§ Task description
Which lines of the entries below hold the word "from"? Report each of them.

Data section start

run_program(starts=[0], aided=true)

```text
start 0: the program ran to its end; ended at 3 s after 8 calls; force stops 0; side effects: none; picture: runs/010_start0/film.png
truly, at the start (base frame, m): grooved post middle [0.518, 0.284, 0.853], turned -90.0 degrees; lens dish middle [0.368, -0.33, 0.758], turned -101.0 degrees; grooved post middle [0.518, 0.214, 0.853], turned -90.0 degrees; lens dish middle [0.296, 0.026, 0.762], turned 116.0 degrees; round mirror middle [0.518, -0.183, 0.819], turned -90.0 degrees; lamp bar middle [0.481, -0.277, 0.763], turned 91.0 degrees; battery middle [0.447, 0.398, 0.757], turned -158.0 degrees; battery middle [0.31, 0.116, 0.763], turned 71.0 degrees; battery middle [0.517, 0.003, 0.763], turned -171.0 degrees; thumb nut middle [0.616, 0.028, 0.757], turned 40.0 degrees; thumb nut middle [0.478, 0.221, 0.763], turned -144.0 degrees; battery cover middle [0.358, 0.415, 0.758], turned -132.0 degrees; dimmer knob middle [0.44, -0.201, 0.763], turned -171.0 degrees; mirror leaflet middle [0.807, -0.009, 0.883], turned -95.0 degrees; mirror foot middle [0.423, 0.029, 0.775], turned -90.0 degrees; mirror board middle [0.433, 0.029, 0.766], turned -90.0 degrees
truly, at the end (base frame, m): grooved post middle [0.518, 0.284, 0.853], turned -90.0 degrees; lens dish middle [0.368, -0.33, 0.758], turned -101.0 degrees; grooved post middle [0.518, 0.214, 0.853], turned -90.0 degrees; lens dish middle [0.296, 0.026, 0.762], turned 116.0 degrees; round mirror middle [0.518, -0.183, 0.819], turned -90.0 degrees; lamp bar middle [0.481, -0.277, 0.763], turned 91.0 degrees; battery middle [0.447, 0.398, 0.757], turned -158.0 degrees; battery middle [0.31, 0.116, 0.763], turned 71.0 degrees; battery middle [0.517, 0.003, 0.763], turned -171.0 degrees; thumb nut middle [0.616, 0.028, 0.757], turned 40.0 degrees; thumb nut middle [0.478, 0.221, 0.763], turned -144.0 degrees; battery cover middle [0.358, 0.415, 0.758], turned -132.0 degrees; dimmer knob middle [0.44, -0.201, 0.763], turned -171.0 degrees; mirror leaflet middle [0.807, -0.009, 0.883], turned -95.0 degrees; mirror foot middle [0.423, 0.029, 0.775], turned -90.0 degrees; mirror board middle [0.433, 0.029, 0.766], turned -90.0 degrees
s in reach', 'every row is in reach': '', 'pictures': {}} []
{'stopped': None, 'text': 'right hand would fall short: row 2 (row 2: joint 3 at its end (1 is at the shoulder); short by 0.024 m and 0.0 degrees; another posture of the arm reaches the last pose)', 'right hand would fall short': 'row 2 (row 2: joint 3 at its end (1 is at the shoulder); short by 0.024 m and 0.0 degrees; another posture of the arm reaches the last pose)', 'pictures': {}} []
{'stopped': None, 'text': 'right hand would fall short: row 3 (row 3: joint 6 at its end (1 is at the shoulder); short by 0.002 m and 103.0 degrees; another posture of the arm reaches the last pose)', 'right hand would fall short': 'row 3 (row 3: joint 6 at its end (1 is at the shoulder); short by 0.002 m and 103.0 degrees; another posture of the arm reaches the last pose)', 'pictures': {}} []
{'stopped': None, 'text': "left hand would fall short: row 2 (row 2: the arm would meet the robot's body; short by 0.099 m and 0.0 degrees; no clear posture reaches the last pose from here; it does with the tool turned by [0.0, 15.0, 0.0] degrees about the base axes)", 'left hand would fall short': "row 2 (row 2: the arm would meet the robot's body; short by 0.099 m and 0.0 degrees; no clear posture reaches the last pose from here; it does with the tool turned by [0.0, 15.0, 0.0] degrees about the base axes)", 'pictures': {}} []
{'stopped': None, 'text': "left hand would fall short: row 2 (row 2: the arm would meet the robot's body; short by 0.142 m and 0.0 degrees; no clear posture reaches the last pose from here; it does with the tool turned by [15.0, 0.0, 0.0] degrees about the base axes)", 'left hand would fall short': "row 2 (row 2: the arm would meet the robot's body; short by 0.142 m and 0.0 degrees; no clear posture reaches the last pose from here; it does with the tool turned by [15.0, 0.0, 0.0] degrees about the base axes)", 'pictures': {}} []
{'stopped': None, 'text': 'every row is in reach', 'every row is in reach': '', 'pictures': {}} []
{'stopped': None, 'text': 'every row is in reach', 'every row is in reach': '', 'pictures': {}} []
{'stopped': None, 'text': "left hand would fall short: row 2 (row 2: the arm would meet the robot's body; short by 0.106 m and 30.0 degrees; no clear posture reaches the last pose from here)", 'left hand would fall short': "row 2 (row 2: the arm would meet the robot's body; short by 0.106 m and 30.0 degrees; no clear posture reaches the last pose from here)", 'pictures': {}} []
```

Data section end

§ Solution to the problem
{'stopped': None, 'text': "left hand would fall short: row 2 (row 2: the arm would meet the robot's body; short by 0.099 m and 0.0 degrees; no clear posture reaches the last pose from here; it does with the tool turned by [0.0, 15.0, 0.0] degrees about the base axes)", 'left hand would fall short': "row 2 (row 2: the arm would meet the robot's body; short by 0.099 m and 0.0 degrees; no clear posture reaches the last pose from here; it does with the tool turned by [0.0, 15.0, 0.0] degrees about the base axes)", 'pictures': {}} []
{'stopped': None, 'text': "left hand would fall short: row 2 (row 2: the arm would meet the robot's body; short by 0.142 m and 0.0 degrees; no clear posture reaches the last pose from here; it does with the tool turned by [15.0, 0.0, 0.0] degrees about the base axes)", 'left hand would fall short': "row 2 (row 2: the arm would meet the robot's body; short by 0.142 m and 0.0 degrees; no clear posture reaches the last pose from here; it does with the tool turned by [15.0, 0.0, 0.0] degrees about the base axes)", 'pictures': {}} []
{'stopped': None, 'text': "left hand would fall short: row 2 (row 2: the arm would meet the robot's body; short by 0.106 m and 30.0 degrees; no clear posture reaches the last pose from here)", 'left hand would fall short': "row 2 (row 2: the arm would meet the robot's body; short by 0.106 m and 30.0 degrees; no clear posture reaches the last pose from here)", 'pictures': {}} []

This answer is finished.